News & Insights | 28th November 2023
5 Min Read
When Jeremy Hunt stepped up to the dispatch box last week to deliver his Autumn Statement, the pension industry waited with bated breath after hearing the leaked reports that he was expected to make the biggest change to UK pensions since the pension freedoms legislation in 2015. As it turned out, there wasn’t a revolution, but the ‘pot for life’ reform was unveiled. Heralded for a while, this allows employees to nominate an individual scheme their employer then pays into (their ‘pot for life’), instead of having to enrol into their latest employer’s company pension scheme. This would bring the UK more in line with the Australian pensions model, known as superannuation or ‘super’.
But how ‘super’ could the impact be on the UK pensions market? On the face of it the benefit to pension members is clear, savers have one pot to contribute to throughout their career, instead of being left with a number of ‘small pots’ from various different employers over the years. Currently pension pots can easily get forgotten about or lost, especially when you consider how often people now move jobs. This change will help support saving for retirement, forecasting and planning, with all contributions made over a 30-to-40-year career being paid into one pot. It is clear this is something high on the Government’s agenda as it has been involved in developing a pensions dashboard to provide those with multiple pensions a place to view these aggregated pots. The deadline for the dashboard to be launched has however once again been extended, this time until 2026, almost a decade after the government first made the commitment to introduce it. Although it’s sensible to presume that if the roll out of ‘pot for life’ happens, it may well bring an end to this project.
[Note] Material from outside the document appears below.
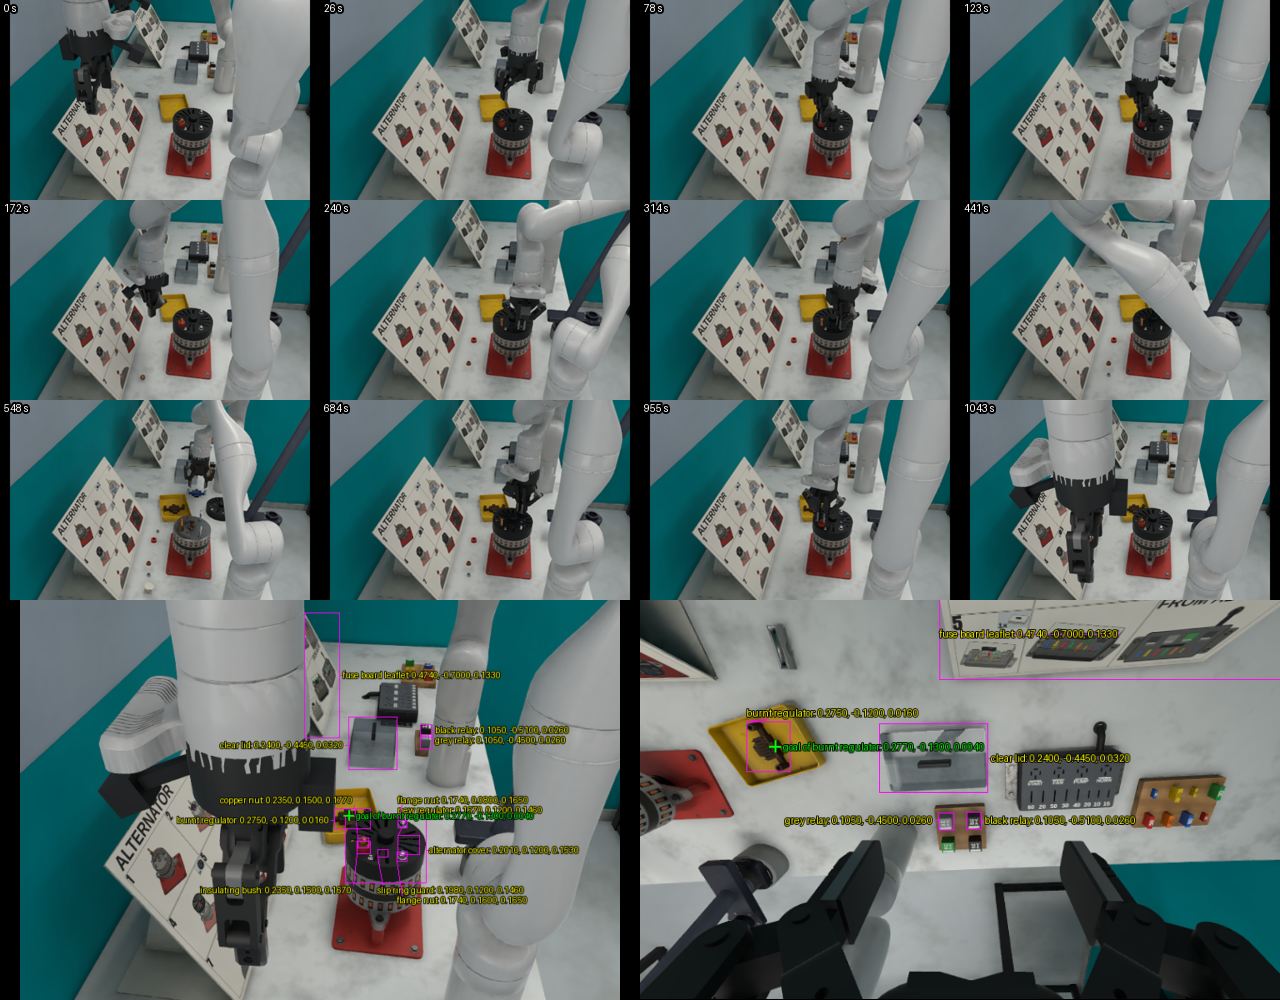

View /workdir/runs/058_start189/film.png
The devil will of course be in the detail, and the ‘pot for life’ announcement could either improve or implode the UK private pensions system, depending on the implementation. If we take auto enrolment, the biggest shake up in the workplace pension market in recent history, the roll out was generally smooth, and most importantly it was a success in ensuring that millions more workers in the UK contribute towards their futures. The ‘pot for life’ could have a similarly positive impact but there is plenty to be considered still.
Whilst higher earners or those with their own financial advisors would largely benefit from these changes, a question we should ask is, what would happen to the mid to lower earners, who at present benefit from being part of a well-managed company scheme with competitive charging structures. Would they be left to trawl the open market and end up in schemes with poorer governance, higher charges or inappropriate investment risk levels? This would only exacerbate the ‘financial advice gap’ issue which already plagues the UK in general and disadvantages mid to lower earners.
From an investment perspective, the major workplace pension providers already offer far more investment options than the majority of people will ever need. The open market would require its own regulations in place to ensure that any investments remain suitable for pension savers and still comply with auto enrolment legislation, for example default fund fees capped at 0.75%.
Moving away from the impact on the individual, one of the biggest challenges to employers would be how they make payments to each individual scheme. A tech solution will need to be developed to ensure a slick process when paying contributions to a number of individual pension schemes every month, but how much will that cost and more importantly who will be footing the bill? Let’s not forget too that this administrative burden may fall on HR departments and payroll teams.
There is an opportunity for ‘pot for life’ to be a real success but plenty of thinking and work still needs to be done, not just to member outcomes and regulation, but also on the impact to employers. It’s clear that this project is still very much in the consultation stage, and we are quite some time off anything being implemented. The backdrop to the Autumn Statement is of course the looming general election, which at the very latest will be in January 2025. Given Labour’s substantial lead in the polls it is highly likely that Kier Starmer will have the final say on how ‘pot for life’ develops, but whatever happens, sunnier times may well lay ahead for people’s pensions.